Angriffe an vielen Fronten
Doch diese unverzichtbare Grundversorgung sieht sich nun gleich an mehreren Fronten radikalen Angriffen der Rechtsbürgerlichen ausgesetzt:
- Sie wollen die Postfinance komplett verscherbeln und scheinen dabei gewillt, zuzuschauen, wie das gesamte Geschäftsmodell der Post in sich zusammenfällt (und mit ihm die postalische Grundversorgung).
- Sie wollen die stationäre Gesundheitsversorgung weitgehend privatisieren, indem die Kantone dazu verpflichtet werden sollen, die jährlich mehr als 10 Milliarden Franken, die sie für die Spitäler ausgeben, nicht mehr diesen, sondern direkt den privaten Krankenkassen zu überweisen.
- Sie wollen den Strommarkt liberalisieren, und können danach zuschauen, wie die lokalen Energieversorger von der Bildfläche verschwinden und damit auch die Energiewende zu scheitern droht.
- Sie wollen beim – pandemiebedingt immer noch unterausgelasteten – öffentlichen Verkehr das «Angebot der Nachfrage anpassen», statt auf den klimapolitisch unabdingbaren Ausbau zu setzen.
- Und zu guter Letzt wollen sie den Blochers und Tettamantis der Medienbranche den roten Teppich ausrollen, statt mit dem beschlossenen Massnahmenpaket einen minimalen medialen Service public zu etablieren.
Angriff aus den Alpen
Über diese sektoralen Angriffe auf die öffentliche Grundversorgung hinaus hat das Parlament aber in der kommenden Session unmittelbar über weitere Vorstösse zu befinden, welche den Service public ganz grundlegend in Frage stellen. So fordern etwa die Ständeräte Beat Rieder (CVP/VS) und Andrea Caroni (FDP/AR) in gleichlautenden Motionen vom Bundesrat Gesetzesänderungen, «um Wettbewerbsverzerrungen durch Staatsunternehmen einzudämmen».
Was könnte dies im Klartext heissen? Die Post verzichtet auf sämtliche Geschäfte ausserhalb des Briefmonopols, Fachhochschulen stellen die Akquirierung von Drittmitteln sofort ein, öffentliche Spitäler machen Konkurs (Wegfall der «gemeinwirtschaftlichen Leistungen») und Kantonalbanken schliessen die Türen. Es bleibe dahingestellt, was sich die beiden Herren beim Einreichen dieser Vorstösse gedacht haben.

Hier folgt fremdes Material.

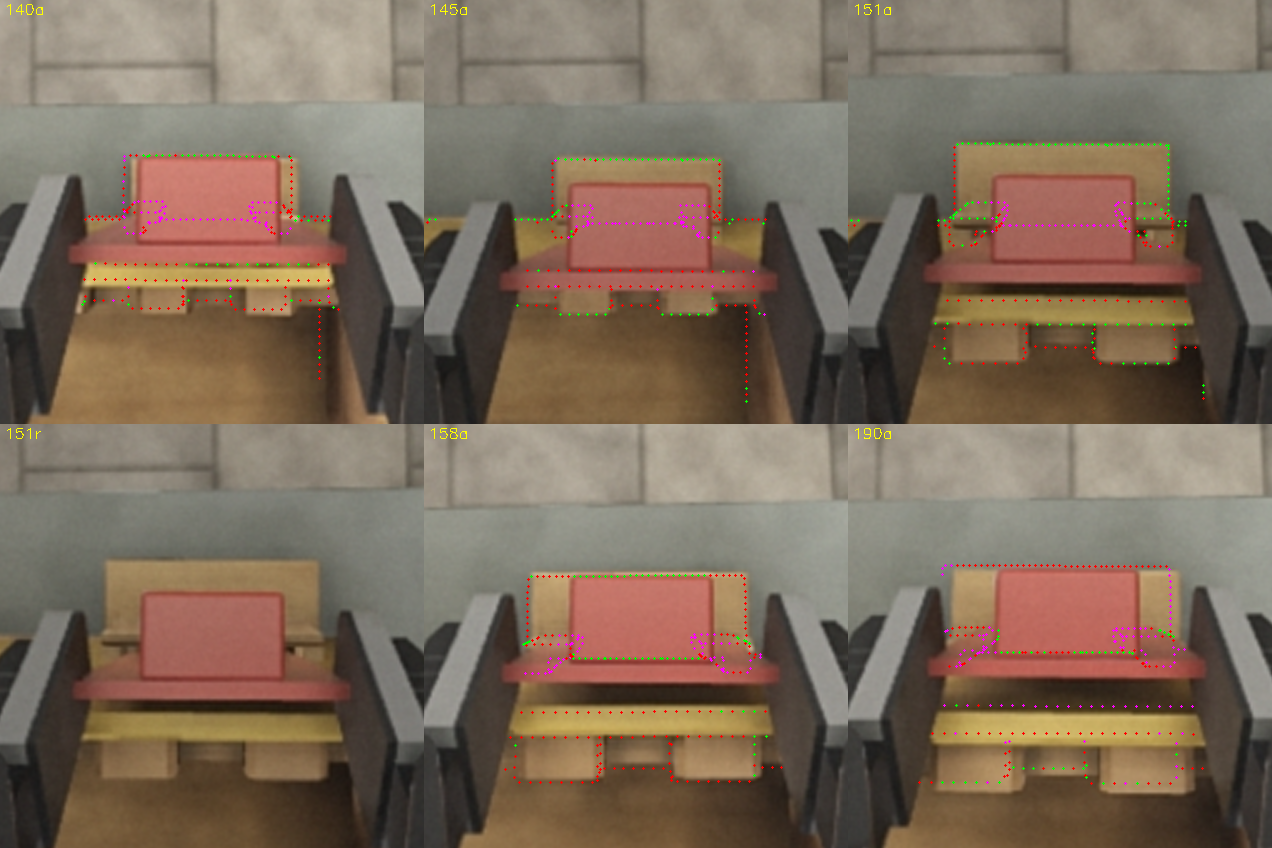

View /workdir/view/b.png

Besonders irritierend ist aber, dass sich ausgerechnet Vertreter von Randregionen als Hauptkritiker der Bundesbetriebe aufspielen. Denn es sind genau ihre Herkunftskantone, die von der heutigen flächendeckenden Grundversorgung in jeder Hinsicht am meisten profitieren. CVP-Ständerat Rieder ist dies ja durchaus auch bewusst, denn auf anderen Bühnen – dort, wo es um die Pflege seines «Gärtchens» geht – kämpft er erbittert um den Erhalt der lokalen Poststelle, der guten Busverbindung oder der grosszügigen Subvention für die Wasserkraft.
Service public für die Klimawende
Gegen die geplanten Abbauvorlagen und -projekte werden sich die Gewerkschaften vehement zur Wehr setzen. Denn für den SGB ist klar: Der Service public darf keineswegs geschwächt, sondern muss vielmehr weiterentwickelt und ausgebaut werden. Dies gerade auch mit Blick auf die aktuell wohl grösste Herausforderung, die Klimawende: Sie ist das kollektive Zukunftsprojekt, welches nur gemeinschaftlich und demokratisch ausgehandelt wirksam umgesetzt werden kann. Mit einem starken Service public als zentraler Hebel.

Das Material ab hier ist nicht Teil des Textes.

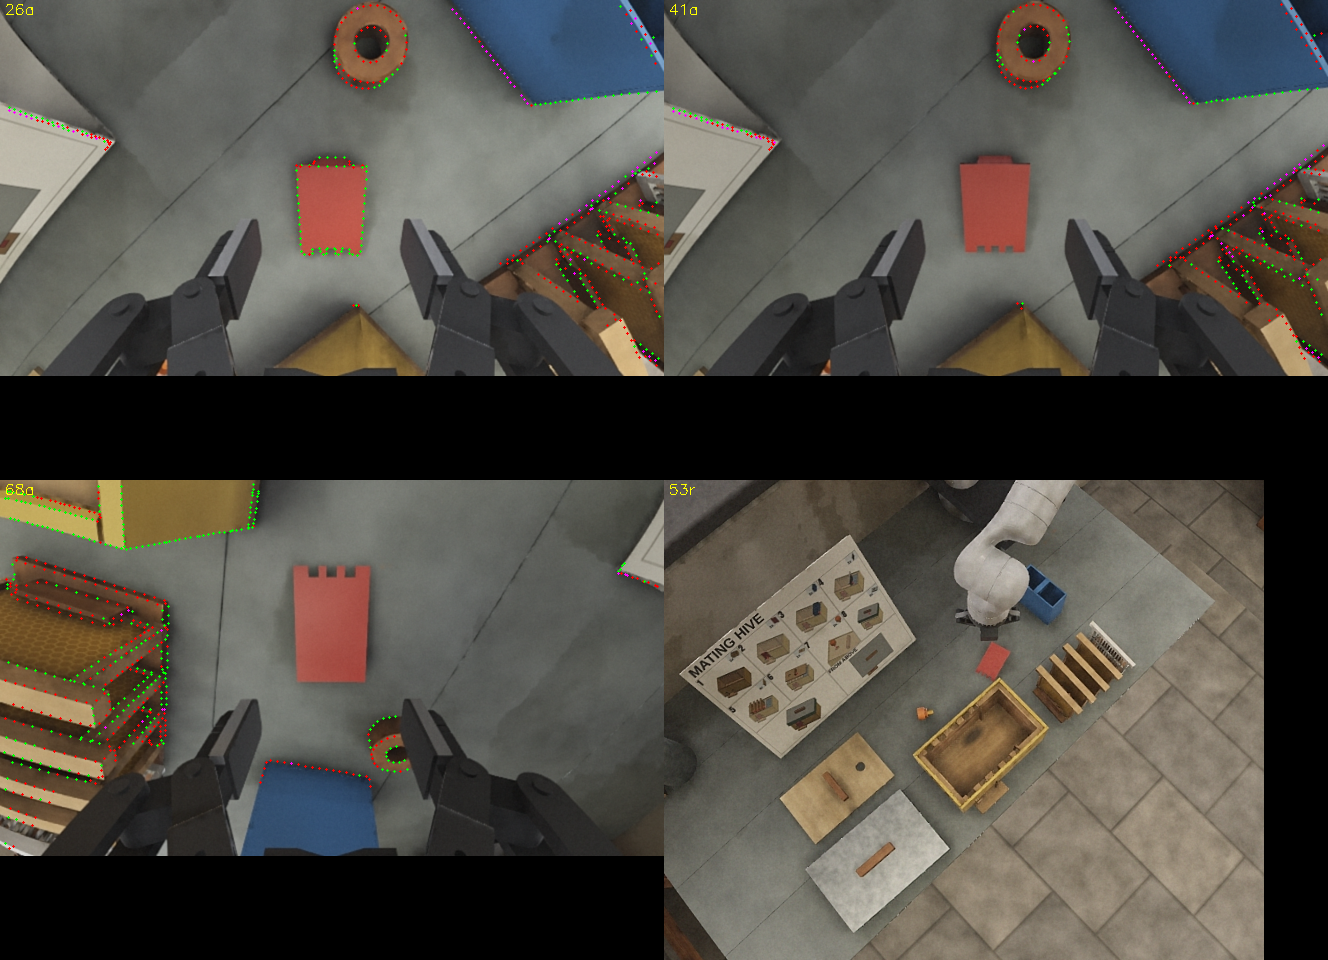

Historische Vorzeigebeispiele wie der Ausbau des Bahnnetzes und die Schaffung der SBB oder der Bau der Wasserkraftwerke und des Stromnetzes zeigen: Kollektive öffentliche Fortschrittsprogramme sind alternativlos und nachhaltig erfolgreich. In analoger Weise muss nun die Energiewende in Angriff genommen werden. Überliessen wir diese Zukunftsaufgabe privaten Investoren, wäre sie zum Scheitern verurteilt – denn anstatt auf das Gemeinwohl, würden diese nur auf den Profit abzielen.